Date: Wednesday, 26th July 2017

Before:

MR JUSTICE FRASER

B E T W E E N :

IMPERIAL CHEMICAL INDUSTRIES LTD

Claimant

- and -

MERIT MERRELL TECHNOLOGY LTD

Defendant

MR M BOWDERY QC (instructed by Clyde & Co) appeared on behalf of the Claimant.

MR J MORT QC (instructed by Mills & Co) appeared on behalf of the Defendant.

J U D G M E N T

MR JUSTICE FRASER:

1

I will just give a short ruling. I handed down judgment on liability in this case on 12th July. The trial took a reasonable number of days in May and the judgment is fairly lengthy, resolving what has been a long-running dispute between MMT and ICI, effectively about three main areas or categories arising out of the project in which MMT were involved. What I am doing by explaining these three categories is that I am grouping the arguments between the parties into three broad categories, although they were far more wide-ranging than this. For the full list of the issues that arose between these two parties, recourse should be had to my judgment on liability which is at [2017] EWHC 1763 (TCC).

2

The first category was which party repudiated the contract, and separately but included within that category there was an issue about the quality of the defendant’s welding, and also a separate free-standing legal argument about whether in the circumstances there should be a final accounting/restitution exercise undertaken on the total that the claimant had paid to MMT. This was to the effect that if there had been an overpayment, whether ICI were or would be entitled to recover it in principle. That amount is pleaded in the sum of approximately £10 million. In the judgment MMT were successful on almost all the issues, save for that separate one, the final accounting/restitutionary argument, which means that there will be a second round of this litigation to deal with quantum.

3

Mr Mort for MMT seeks an order for costs against ICI today for the liability trial. He accepts that MMT were not successful on everything because of the legal issue identified about repayment. He also accepts that no money will change hands because he candidly accepts that in the circumstances it would not be correct to make an order for payment prior round 2 taking place.
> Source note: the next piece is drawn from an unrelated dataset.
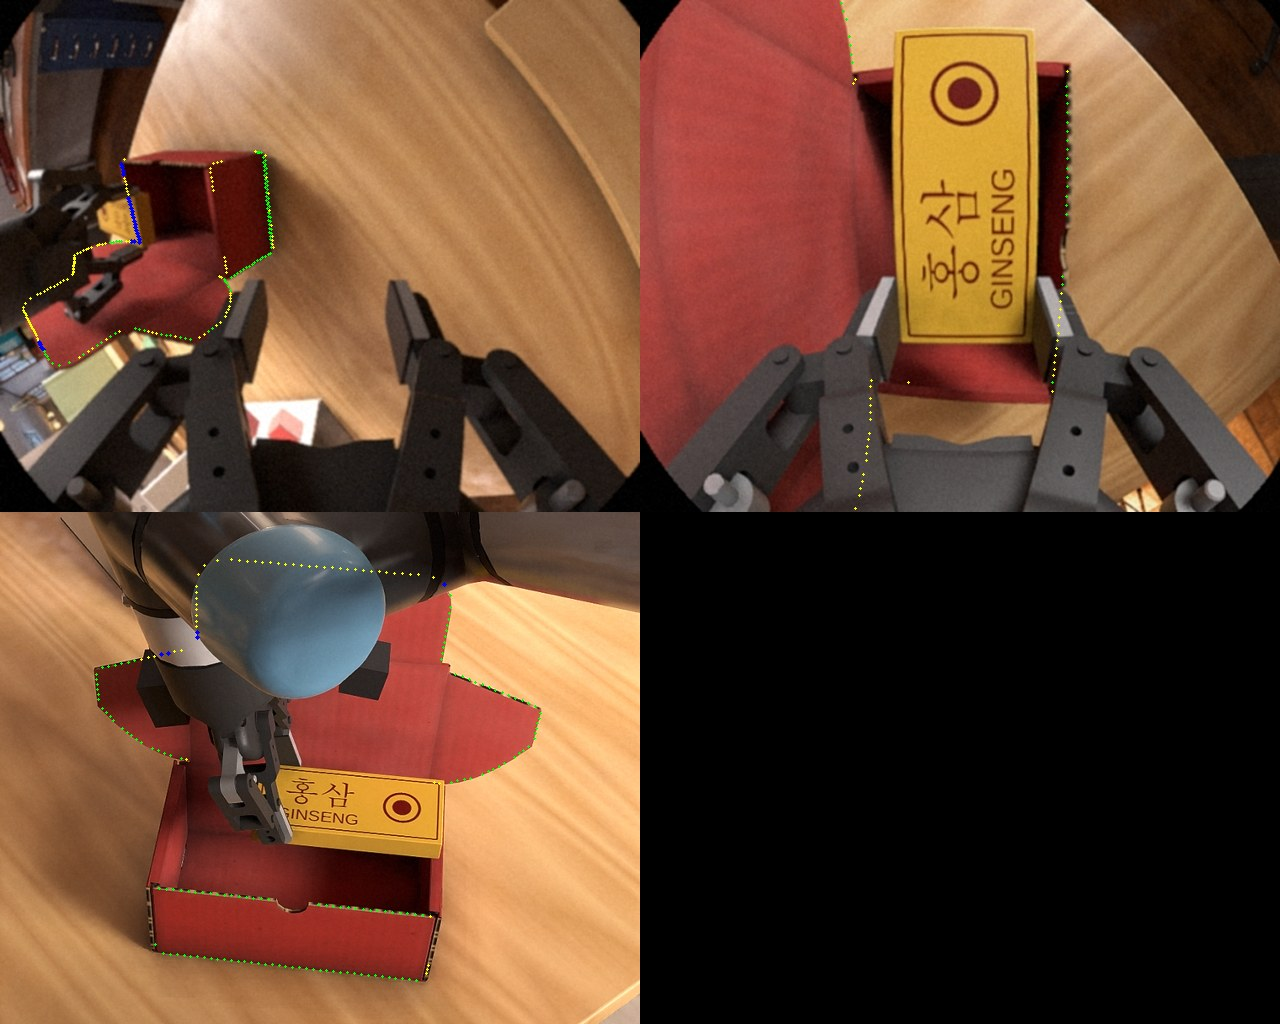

However, he does submit that the correct time in this litigation to make an order for costs is now. In respect of that, he prays in aid a short passage of Nugee J very recently in the case of Merck KGaA v Merck Sharp & Dohme, who said at [6]:

“It is in general a salutary principle that those who lose discrete aspects of complex litigation should pay for the discrete applications or hearings which they lose, and should do so when they lose them rather than leaving the costs to be swept up at trial.”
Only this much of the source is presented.